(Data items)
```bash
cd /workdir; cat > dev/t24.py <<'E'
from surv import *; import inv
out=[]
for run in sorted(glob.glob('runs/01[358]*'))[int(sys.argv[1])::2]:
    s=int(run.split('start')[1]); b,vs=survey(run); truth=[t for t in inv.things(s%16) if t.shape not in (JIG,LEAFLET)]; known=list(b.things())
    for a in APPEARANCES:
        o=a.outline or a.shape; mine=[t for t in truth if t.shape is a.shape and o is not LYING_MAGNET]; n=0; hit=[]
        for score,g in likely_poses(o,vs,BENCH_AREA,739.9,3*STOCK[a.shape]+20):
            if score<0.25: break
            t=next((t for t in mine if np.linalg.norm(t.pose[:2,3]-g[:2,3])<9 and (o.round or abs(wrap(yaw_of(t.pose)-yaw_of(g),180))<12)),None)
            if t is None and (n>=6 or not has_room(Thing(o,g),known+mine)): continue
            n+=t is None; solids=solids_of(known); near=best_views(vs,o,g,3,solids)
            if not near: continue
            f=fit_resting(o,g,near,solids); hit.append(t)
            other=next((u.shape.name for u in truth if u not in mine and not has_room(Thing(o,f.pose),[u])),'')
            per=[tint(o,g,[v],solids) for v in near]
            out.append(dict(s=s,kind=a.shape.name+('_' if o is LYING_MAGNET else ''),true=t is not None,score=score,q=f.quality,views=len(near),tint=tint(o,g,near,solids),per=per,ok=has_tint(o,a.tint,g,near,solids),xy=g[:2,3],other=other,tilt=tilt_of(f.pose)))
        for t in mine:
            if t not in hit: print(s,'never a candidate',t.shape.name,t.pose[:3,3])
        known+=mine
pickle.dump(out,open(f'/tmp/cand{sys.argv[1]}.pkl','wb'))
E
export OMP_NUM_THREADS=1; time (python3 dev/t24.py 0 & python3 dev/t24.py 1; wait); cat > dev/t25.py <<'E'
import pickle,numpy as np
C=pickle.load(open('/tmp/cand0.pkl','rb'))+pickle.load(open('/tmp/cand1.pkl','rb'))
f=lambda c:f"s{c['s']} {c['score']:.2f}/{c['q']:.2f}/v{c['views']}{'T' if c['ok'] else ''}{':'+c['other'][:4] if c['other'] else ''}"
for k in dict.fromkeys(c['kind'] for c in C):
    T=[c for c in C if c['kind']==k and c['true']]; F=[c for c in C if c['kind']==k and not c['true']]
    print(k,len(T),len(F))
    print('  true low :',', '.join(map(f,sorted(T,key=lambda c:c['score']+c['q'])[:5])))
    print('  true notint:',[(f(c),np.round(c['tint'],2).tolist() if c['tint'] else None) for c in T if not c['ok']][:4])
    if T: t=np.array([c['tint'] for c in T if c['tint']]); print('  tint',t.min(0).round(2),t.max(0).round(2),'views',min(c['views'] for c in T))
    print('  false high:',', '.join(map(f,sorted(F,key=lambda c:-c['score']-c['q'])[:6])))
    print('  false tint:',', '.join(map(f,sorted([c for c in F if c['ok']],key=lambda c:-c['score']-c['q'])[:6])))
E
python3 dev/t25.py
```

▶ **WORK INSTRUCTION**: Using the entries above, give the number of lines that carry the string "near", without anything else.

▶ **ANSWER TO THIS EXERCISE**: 5